我蹲在她的旁边,有些犹豫,最后还是咬咬牙,干他娘的。
我轻轻摸住女人的手,女人在梦中呻吟了一声,我吓得缩回去。女人喃喃说:“主人,主人……”
她下意识以为蓝衣在抚摸她。
我盘膝坐在床边,一只手摸着她,缓缓闭上眼睛,进入了观想之境。
慢慢睁开眼,现在已进入女人的梦境,我向四周扫了一圈,顿时倒吸口冷气。这个女人的梦是我见过最怪的。
她的梦没有任何情节,只有一间全封闭的小屋,屋里什么都没有,只是在地中间长了一根竹子。

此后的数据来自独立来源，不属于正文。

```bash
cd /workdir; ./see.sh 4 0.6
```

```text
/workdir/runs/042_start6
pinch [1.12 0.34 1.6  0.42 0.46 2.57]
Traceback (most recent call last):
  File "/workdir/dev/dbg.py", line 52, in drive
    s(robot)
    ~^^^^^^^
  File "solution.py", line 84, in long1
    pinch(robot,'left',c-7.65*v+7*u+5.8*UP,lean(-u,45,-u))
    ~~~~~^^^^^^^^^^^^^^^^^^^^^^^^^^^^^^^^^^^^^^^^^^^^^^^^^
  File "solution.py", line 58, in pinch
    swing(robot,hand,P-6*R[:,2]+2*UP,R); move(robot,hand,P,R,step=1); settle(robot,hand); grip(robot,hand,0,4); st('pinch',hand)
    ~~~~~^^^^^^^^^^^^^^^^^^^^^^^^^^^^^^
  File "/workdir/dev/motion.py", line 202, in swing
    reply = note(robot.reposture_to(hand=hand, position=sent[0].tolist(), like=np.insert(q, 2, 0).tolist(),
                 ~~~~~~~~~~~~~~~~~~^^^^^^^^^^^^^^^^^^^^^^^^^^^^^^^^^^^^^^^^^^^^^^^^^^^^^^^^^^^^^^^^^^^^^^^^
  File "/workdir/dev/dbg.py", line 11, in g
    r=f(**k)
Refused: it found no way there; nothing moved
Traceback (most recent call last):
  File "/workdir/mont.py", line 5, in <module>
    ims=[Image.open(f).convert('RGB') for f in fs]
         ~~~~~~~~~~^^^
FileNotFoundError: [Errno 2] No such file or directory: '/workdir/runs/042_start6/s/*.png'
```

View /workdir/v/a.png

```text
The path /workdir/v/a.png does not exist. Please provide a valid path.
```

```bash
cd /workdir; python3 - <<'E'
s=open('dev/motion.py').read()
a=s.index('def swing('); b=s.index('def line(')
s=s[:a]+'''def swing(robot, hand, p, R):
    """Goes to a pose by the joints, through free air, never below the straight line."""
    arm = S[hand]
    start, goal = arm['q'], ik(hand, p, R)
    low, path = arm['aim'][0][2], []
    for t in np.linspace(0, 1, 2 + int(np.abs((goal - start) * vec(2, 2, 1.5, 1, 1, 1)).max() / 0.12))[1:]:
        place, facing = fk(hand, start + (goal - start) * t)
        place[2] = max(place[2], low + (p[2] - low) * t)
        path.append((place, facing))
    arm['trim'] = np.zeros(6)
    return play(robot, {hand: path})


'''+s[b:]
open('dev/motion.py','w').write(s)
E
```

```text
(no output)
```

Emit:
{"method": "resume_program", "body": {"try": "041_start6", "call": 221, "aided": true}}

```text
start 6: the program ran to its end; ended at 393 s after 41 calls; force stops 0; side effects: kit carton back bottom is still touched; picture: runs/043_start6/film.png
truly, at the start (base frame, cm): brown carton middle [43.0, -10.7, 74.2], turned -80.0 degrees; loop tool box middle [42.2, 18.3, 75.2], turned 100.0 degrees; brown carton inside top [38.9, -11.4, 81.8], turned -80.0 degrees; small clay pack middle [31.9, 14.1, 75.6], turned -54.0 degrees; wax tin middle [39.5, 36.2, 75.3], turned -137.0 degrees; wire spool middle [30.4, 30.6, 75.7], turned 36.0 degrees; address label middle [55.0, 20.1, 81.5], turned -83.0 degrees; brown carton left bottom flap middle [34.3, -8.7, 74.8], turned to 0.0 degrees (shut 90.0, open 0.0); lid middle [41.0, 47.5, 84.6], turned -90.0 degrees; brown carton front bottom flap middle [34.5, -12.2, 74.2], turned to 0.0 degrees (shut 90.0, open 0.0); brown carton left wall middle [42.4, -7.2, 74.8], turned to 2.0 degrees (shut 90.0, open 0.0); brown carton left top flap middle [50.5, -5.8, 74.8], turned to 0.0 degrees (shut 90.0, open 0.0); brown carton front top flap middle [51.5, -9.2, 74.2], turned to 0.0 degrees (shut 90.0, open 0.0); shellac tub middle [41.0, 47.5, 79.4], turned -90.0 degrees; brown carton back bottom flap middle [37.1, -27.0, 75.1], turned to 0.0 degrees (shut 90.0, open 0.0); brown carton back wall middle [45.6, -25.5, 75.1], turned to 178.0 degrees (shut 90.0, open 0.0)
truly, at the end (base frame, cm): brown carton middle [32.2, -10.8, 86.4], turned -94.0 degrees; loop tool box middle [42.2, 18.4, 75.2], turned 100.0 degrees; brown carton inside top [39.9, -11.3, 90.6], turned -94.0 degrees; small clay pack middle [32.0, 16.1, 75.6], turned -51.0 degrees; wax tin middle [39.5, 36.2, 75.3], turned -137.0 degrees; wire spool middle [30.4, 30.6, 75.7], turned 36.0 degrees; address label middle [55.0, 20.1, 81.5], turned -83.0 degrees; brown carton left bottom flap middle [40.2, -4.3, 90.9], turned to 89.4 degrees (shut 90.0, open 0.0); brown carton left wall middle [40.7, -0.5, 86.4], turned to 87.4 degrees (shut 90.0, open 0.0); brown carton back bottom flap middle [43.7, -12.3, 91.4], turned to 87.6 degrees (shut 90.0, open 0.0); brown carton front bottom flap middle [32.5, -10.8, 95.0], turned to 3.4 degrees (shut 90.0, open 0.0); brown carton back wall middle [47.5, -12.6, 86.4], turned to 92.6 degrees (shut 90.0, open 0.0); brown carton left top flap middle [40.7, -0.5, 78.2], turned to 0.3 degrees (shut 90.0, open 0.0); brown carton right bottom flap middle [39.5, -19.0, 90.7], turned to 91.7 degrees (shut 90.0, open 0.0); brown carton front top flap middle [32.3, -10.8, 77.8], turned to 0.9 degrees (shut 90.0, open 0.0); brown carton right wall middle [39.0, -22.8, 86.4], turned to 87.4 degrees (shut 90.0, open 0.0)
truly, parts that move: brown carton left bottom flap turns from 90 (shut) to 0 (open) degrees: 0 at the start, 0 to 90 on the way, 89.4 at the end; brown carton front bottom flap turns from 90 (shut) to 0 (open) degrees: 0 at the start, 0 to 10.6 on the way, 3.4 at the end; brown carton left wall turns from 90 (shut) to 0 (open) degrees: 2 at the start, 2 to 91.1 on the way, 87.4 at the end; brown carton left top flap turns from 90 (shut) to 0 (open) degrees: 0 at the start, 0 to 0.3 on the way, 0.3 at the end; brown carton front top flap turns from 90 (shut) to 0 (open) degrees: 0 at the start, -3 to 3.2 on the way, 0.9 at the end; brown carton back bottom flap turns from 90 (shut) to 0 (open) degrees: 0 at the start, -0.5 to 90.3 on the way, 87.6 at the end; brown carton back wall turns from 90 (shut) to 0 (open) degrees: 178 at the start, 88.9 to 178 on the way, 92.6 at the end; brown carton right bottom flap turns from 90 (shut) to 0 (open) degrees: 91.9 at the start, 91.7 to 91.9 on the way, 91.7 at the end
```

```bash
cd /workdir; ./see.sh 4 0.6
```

这是一根黑色竹子,大概一人来高,无枝无叶,黑得晶莹透亮,泛着光。
除此之外,四下里空空如也。
这个女人的梦里甚至没有她自己。
我现在无形无体,只是用“念”在窥探这个梦境。我原本打算是在梦中现形,然后想办法留下口信,可这个梦如此怪异,到有些踌躇了。
要知道我进入梦里,可以对梦造成影响,同样的,梦也会对我造成影响。这是一个极为冒险的行动。
我现在走的太远了,身边没有同伴可以商量,也没有名师指点,全凭自己愣头青闯大运,每一步都充满了危险和艰辛。
豁出去了,不试试怎么知道,我咬了咬牙。
我观想灵引,灵引开始高速转动,我努力想着自己现形,身随心想,果然出现了我的形体,我出现在屋子里。
有了形体,我才感觉到这里其实还极其阴冷。
她的梦境如此古怪,估计和屡受鬼境的试炼有着莫大联系。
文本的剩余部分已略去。